Mit Schreiben vom 05.01.2022 (Eingang im Rathaus am 14.01. und am 18.01. im Fachdienst 61, Stadtplanung und Denkmalschutz) wird der Magistrat der Universitätsstadt Marburg formell darüber in Kenntnis gesetzt, dass die Beteiligung zum Entwurf des Regionalplans Mittelhessen im Zeitraum 10.01. bis zum 11.03.2022 bzw. bis zwei Wochen nach Beendigung der Auslegung (bis 25.03.2022) stattfindet. Während dieses Zeitraums können Stellungnahmen zum Entwurf des Regionalplans Mittelhessen über das vom RP-Gießen eingerichtete Beteiligungsportal oder auch schriftlich an das Regierungspräsidium Gießen, dem Sitz der Geschäftsstelle der Regionalver-sammlung, abgegeben werden. Das Regierungspräsidium Gießen, in Vertretung des Planungsträgers - der Regional-versammlung Mittelhessen - hat zudem in Form verschiedener Pressemitteilungen und Veröffentlichungen im Internet bereits im Vorfeld Informationen zur Art und Zeitraum der Beteiligung bekannt gegeben. Der Vollständigkeit halber wird auch auf die Amtliche Bekanntmachung im Hessischen Staatsanzeiger 52/2021 hingewiesen, die formal auf die Beteiligungsphase hinweist sowie auf die Auslage des Regionalplanentwurfs mit Anlagen im Landratsamt.

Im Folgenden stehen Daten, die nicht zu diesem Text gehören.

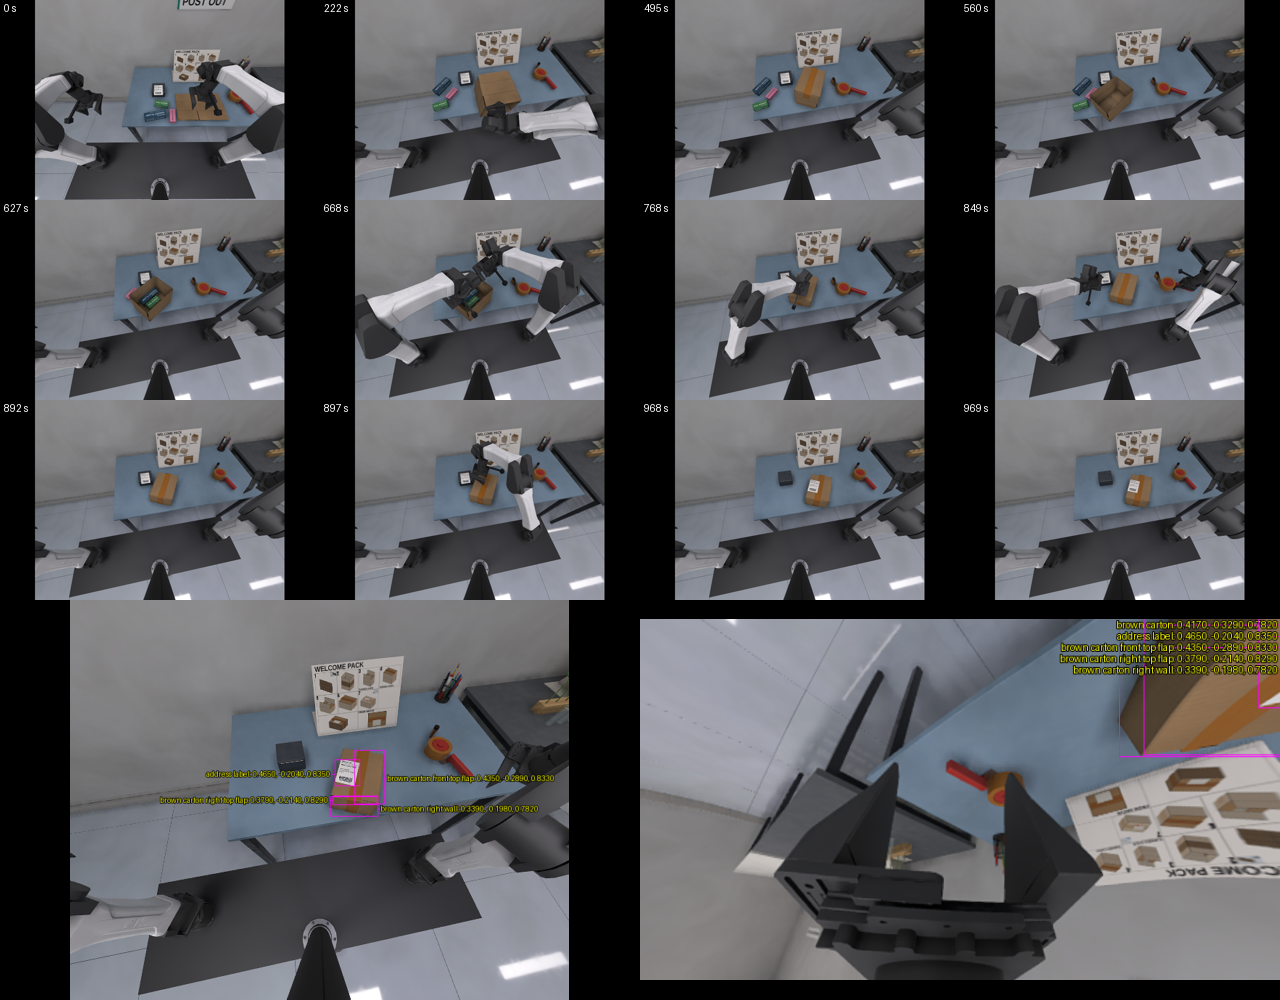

Von Seiten der Verwaltung wurden Ortsvorsteher*innen und Fachdienste per Mail vom 19.01.2022 gebeten, ihre jeweilige Stellungnahme zum 18.02.2022 dem Fachdienst Stadtplanung und Denkmalschutz zu übermitteln, damit auf Basis der Erkenntnisse der Ortsbeiräte und betroffener Fachdienste eine Stellungnahme formuliert werden kann, die die gesamtstädtischen Belange beinhaltet. Unberührt davon besteht/bestand die Möglichkeit, eine Stellungnahme direkt an das

RP-Gießen - als Partikularinteresse - zu übermitteln.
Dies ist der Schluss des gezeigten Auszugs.